Now here are a few of mine.

Two rich Poles, Stand and Jerzy, are on a camping trip when Jerzy says to Stan, "I have to go to the bathroom." Stan suggests he go inot the bushes. Five minutes later there's a shout from the bushes: "I have nothing to wipe with!"
"Use a dollar," Stan shouts back, then holds his nose as Jerzy emerges from the woods with his hand covered with shit. "What happened?' he asks.
"You gave me some rotten advice," complained Jerzy. "Not only am I covered with shit, I got four quarters stuck up my ass!"

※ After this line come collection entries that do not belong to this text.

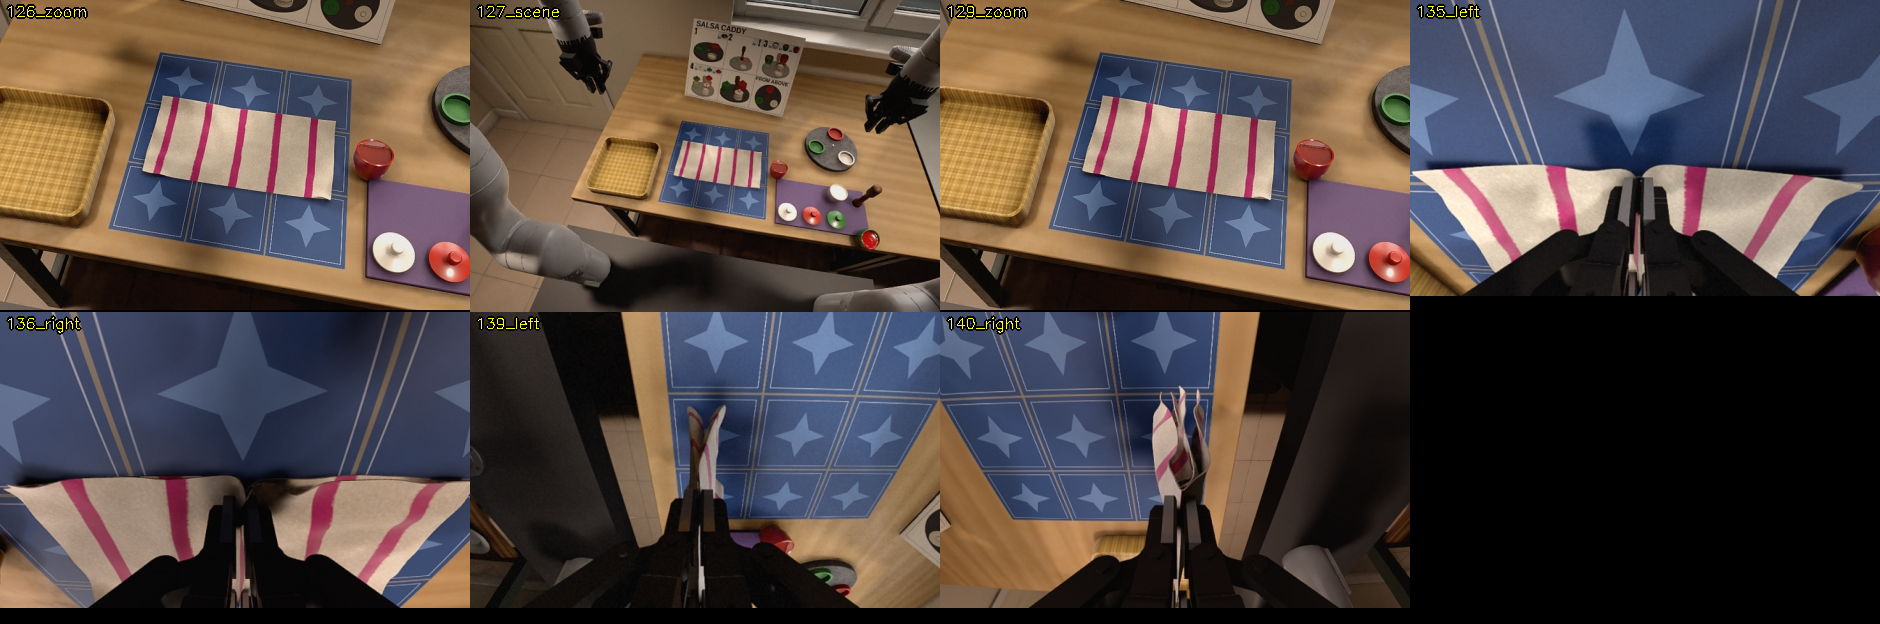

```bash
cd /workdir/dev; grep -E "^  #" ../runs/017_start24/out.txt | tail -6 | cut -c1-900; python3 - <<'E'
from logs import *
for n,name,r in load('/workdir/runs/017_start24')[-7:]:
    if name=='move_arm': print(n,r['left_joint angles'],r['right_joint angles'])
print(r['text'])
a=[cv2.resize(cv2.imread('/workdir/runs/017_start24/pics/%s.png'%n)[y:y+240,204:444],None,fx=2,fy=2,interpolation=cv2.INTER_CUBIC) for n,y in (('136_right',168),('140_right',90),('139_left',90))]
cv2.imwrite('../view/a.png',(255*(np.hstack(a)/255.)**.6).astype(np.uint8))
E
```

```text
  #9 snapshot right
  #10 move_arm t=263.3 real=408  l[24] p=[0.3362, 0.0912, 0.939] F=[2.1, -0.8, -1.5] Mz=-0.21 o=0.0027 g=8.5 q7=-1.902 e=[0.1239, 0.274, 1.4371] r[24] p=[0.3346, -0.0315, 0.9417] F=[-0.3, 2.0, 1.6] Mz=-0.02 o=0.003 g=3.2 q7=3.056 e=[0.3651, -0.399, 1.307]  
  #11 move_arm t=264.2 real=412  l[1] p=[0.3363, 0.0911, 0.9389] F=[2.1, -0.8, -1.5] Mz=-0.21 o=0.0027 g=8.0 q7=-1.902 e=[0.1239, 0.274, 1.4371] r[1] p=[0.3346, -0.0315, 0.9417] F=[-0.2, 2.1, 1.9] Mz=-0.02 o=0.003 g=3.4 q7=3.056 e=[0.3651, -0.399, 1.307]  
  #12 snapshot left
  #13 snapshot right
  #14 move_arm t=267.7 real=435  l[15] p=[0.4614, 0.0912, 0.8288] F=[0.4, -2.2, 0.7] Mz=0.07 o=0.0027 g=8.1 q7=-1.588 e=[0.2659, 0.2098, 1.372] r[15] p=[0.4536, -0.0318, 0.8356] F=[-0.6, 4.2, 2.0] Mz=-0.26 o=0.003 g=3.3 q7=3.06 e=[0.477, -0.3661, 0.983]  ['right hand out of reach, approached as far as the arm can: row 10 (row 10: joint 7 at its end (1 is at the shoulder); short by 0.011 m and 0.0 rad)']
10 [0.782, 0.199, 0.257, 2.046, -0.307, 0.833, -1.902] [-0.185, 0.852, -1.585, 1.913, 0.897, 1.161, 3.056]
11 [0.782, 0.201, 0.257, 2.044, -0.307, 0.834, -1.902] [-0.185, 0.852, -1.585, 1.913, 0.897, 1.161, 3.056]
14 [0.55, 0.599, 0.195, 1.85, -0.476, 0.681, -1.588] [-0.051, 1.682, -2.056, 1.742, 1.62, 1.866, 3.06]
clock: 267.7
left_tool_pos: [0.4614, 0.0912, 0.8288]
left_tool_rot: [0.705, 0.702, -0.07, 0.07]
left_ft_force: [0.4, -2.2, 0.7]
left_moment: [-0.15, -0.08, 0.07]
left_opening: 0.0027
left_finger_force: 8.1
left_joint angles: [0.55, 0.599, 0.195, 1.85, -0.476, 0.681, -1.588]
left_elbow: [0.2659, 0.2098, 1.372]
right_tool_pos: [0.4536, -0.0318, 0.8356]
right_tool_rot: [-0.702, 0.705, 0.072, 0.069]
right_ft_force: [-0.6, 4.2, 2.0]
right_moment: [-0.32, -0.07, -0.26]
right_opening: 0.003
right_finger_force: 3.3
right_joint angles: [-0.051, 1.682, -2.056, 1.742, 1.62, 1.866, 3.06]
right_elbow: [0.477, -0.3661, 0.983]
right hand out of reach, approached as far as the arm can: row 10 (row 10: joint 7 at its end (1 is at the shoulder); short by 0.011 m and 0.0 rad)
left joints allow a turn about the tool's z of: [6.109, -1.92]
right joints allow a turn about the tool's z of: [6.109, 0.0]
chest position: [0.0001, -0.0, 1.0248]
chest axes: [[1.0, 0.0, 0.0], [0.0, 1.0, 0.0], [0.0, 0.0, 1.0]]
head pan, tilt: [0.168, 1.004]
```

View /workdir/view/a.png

Why do Polish babies have big heads?
So they don't fall out during the bridal dance.

Why can't blacks celebrate Thanksgiving?
Kentucky Fried Chicken isn't open on holidays.

What do you call four drowning Mexicans?
Cuatro sinko

How can you tell when you're at an Australian stag party?
A sheep jumps out of the cake.

What's dumber than four Italians trying to build a house underwater?
Six Irishmen trying to lay the foundation.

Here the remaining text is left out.